The second case that could affect FERC — SEC v Jarkesy — is a challenge to the Securities and Exchange Commission’s use of administrative law judges. FERC has 11 ALJs who help resolve contested cases at the direction of the agency, among other duties.
For FERC, it appears a decision in the case will likely mainly affect how it handles natural gas enforcement cases.
The Fifth Circuit Court of Appeals in 2022 overturned an SEC enforcement action against hedge fund manager George Jarkesy, finding that the agency’s use of ALJs was unconstitutional, partly because he was deprived of a jury trial to consider the fraud charges against him.
However, the court may not address the question of whether ALJs in general are constitutional, an issue that didn’t come up during oral argument, according to Scherman, who represents pipeline company Energy Transfer and TotalEnergies Gas & Power North America, companies facing FERC enforcement actions.

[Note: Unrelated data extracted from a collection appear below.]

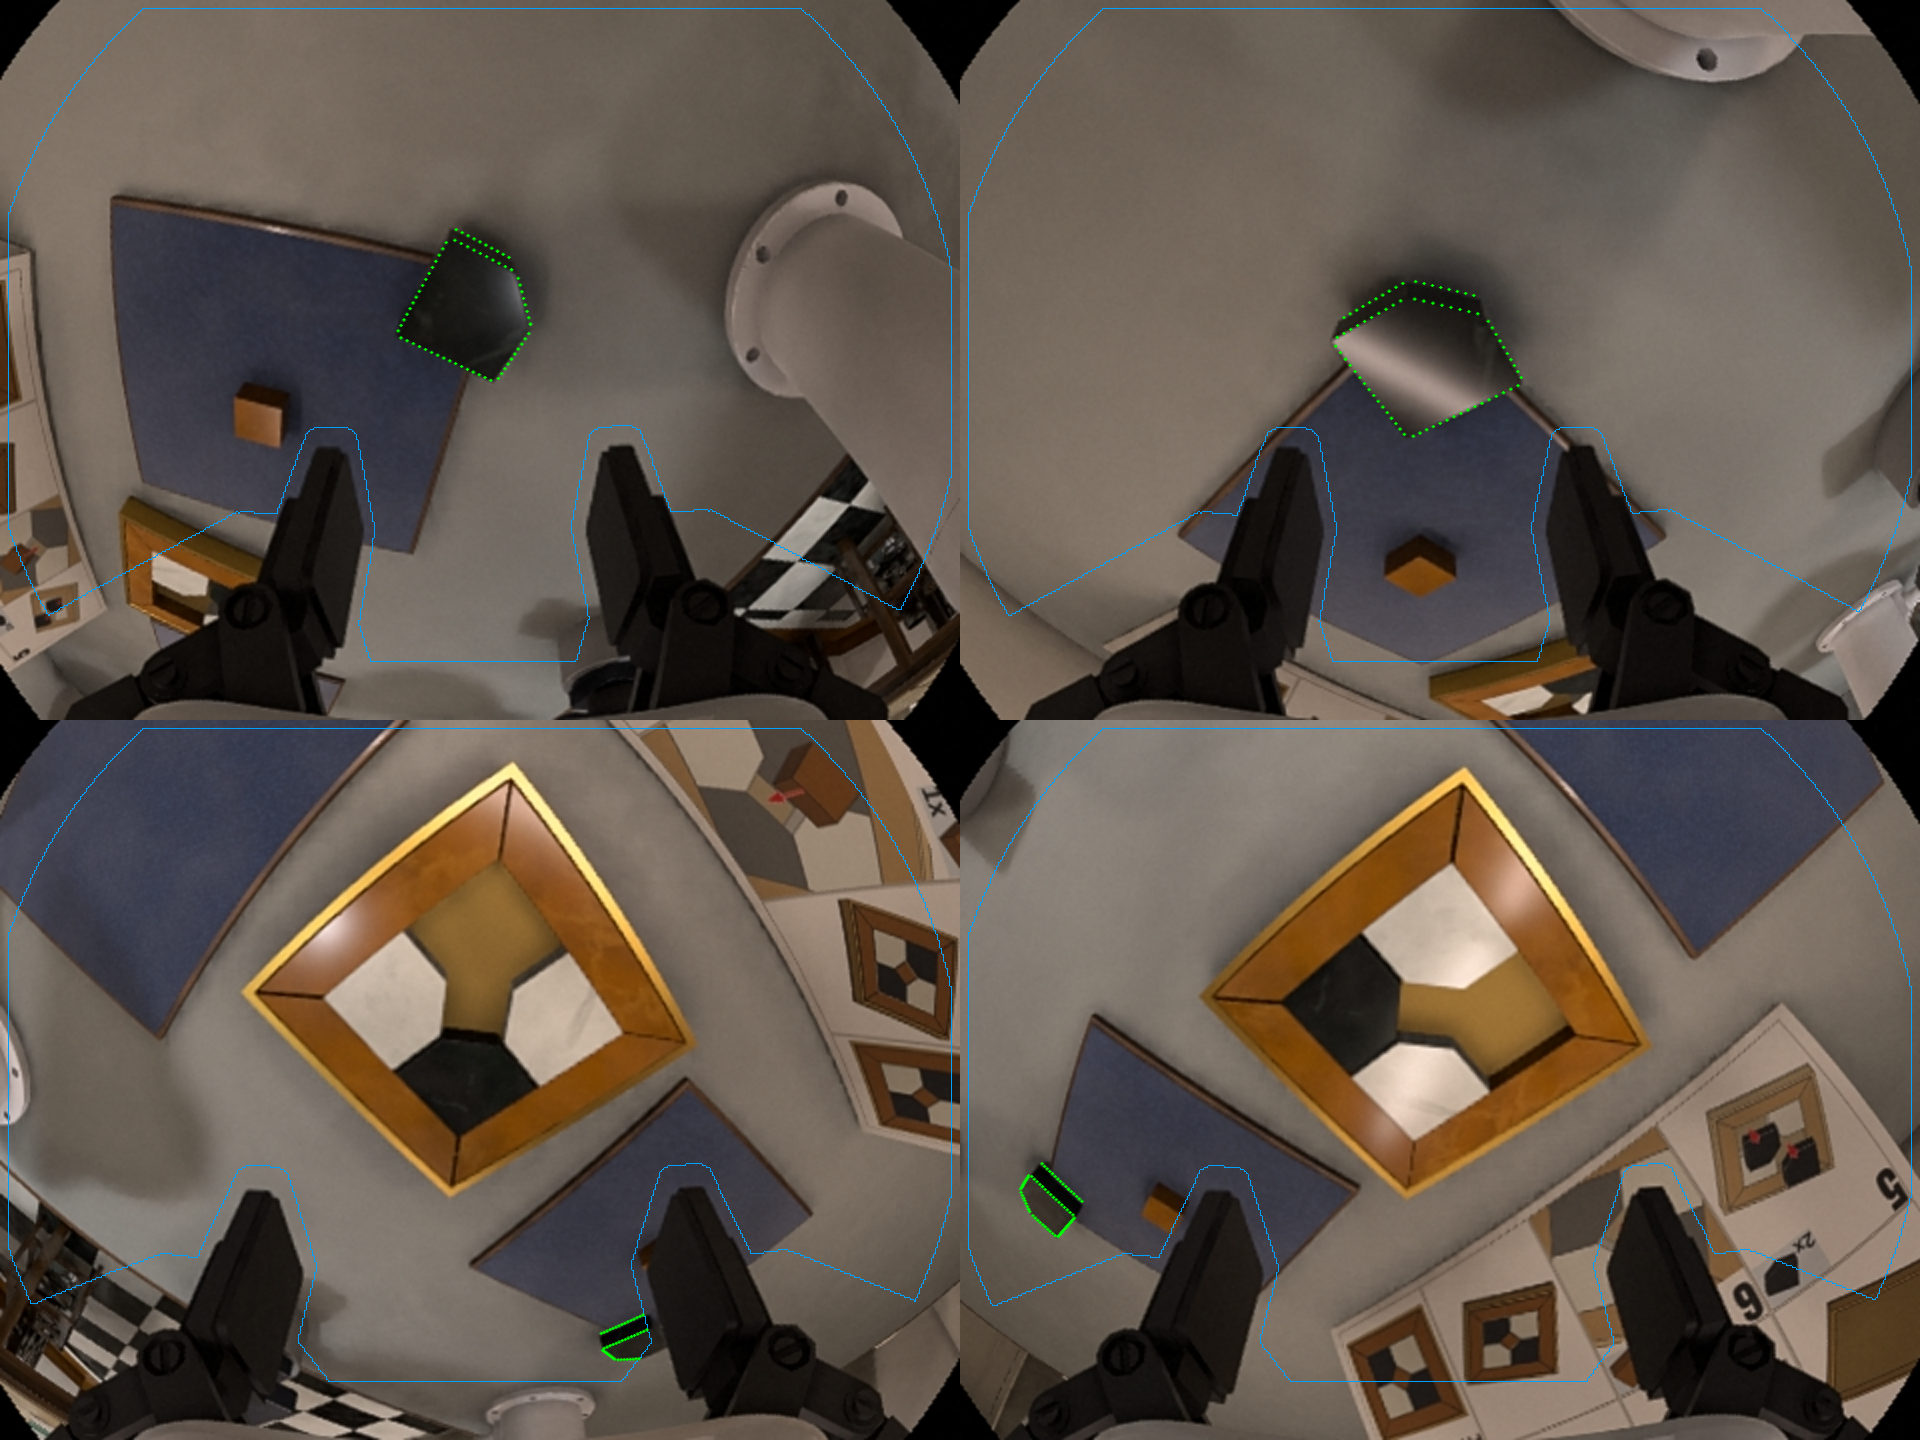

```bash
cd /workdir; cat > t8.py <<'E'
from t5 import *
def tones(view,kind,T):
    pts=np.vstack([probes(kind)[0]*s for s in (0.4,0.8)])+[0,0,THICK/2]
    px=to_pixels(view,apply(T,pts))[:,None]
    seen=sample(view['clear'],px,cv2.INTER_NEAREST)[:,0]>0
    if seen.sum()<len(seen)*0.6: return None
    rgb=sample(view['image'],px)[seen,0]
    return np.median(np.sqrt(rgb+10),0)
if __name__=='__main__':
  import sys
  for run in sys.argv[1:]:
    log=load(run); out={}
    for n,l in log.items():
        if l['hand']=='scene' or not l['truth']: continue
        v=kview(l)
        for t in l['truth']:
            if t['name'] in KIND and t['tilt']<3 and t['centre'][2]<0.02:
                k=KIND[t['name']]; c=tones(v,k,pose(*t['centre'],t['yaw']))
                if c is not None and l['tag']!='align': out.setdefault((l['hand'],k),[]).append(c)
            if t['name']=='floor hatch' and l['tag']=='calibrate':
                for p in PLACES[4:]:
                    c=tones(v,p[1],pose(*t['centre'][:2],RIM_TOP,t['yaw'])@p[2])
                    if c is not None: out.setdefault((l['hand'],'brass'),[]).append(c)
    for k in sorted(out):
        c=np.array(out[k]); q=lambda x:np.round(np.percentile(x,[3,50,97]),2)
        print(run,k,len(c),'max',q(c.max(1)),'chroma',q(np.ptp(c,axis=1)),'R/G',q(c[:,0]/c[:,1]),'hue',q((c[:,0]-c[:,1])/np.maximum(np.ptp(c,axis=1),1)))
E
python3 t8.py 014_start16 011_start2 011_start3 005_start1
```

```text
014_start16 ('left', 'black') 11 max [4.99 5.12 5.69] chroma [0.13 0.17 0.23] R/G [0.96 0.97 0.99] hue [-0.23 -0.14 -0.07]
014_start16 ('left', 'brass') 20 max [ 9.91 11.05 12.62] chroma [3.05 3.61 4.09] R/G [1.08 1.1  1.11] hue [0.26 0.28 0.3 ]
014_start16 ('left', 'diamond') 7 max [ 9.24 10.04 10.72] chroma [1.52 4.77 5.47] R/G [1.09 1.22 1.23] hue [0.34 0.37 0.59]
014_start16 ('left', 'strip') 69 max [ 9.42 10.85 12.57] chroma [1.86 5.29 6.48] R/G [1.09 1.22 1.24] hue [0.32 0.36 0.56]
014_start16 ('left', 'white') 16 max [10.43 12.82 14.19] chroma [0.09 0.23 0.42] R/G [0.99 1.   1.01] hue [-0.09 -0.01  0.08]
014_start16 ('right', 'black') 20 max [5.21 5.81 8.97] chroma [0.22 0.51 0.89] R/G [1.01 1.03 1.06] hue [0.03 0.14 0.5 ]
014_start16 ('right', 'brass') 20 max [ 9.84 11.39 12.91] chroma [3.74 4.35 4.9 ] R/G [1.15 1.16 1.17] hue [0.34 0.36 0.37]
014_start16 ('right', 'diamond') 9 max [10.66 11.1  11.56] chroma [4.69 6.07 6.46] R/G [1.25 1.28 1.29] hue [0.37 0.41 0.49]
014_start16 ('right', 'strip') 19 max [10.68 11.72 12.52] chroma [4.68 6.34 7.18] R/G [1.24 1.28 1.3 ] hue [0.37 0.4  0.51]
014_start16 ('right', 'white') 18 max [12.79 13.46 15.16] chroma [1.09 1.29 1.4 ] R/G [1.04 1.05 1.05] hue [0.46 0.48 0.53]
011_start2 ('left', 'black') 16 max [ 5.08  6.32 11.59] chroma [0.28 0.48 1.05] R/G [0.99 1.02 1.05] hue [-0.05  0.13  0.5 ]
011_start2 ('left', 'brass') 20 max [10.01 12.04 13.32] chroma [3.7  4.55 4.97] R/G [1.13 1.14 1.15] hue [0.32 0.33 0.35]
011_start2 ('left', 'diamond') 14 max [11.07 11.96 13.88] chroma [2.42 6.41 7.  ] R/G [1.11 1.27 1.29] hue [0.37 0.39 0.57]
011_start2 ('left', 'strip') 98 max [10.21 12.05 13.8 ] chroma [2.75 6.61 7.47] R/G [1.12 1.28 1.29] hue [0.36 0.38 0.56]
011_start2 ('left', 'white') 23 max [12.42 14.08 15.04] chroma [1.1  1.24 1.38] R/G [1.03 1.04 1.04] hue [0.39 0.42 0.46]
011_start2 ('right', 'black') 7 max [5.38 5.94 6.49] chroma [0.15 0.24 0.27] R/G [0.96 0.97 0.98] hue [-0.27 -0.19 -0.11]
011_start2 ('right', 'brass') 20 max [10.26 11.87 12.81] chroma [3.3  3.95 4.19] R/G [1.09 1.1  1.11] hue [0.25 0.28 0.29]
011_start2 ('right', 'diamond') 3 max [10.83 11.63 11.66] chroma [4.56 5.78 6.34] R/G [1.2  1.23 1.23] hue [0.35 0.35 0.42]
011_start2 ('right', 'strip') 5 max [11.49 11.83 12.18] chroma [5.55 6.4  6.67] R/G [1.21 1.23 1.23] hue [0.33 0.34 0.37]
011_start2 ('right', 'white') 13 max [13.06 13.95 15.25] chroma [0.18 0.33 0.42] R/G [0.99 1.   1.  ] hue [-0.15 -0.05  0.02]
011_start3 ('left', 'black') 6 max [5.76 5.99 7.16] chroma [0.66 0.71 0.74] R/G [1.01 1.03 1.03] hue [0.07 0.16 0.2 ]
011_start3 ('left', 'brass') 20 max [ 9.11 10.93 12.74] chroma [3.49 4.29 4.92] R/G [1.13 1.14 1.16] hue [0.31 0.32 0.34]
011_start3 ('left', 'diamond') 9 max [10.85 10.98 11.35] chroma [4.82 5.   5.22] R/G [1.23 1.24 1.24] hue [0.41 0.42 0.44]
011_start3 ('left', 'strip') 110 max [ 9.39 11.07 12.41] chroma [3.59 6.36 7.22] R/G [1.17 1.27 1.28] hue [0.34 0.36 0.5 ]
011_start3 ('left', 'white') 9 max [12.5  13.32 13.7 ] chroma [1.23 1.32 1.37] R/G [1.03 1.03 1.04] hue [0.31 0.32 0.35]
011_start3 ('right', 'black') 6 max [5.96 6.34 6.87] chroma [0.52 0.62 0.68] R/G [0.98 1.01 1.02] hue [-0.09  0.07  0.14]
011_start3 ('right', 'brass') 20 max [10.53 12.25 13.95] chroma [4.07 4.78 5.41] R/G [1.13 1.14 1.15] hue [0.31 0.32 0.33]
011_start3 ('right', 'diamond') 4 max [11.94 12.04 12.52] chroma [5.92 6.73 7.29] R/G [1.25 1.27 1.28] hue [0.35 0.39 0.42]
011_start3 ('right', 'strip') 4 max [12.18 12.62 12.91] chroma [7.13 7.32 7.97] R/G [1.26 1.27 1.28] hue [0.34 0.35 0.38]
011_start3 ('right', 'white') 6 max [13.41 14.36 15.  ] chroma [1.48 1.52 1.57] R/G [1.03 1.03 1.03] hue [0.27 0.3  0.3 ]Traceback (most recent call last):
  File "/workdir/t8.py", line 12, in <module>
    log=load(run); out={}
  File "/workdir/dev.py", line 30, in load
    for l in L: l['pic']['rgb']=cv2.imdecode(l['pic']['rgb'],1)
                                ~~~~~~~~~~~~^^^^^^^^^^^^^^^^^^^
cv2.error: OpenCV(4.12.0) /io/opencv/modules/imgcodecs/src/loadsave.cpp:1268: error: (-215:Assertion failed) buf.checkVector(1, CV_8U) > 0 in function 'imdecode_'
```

The companies filed amicus briefs urging the Supreme Court to affirm the appeals court’s decision. “FERC asserts broad authority to supplant federal courts as the forum to adjudicate penalty claims rooted in common-law fraud, and ultimately to impose crippling civil penalties,” Energy Transfer said in its brief.
During oral argument, the Supreme Court justices focused their questions on the Seventh Amendment’s jury trial right, according to Scherman.
“We're talking about where these cases can be litigated, not whether they can be litigated,” he said. “If the court decides that those cases will have to be litigated in federal court … then FERC will have to establish its jurisdiction in federal court, file a complaint and go from there.”
A decision in the case could affect market manipulation cases under the Natural Gas Act, according to Glick.
Under the NGA, enforcement cases can only be heard by ALJs while the Federal Power Act, which deals with electricity, gives subjects charged with market manipulation the option to go directly to federal court.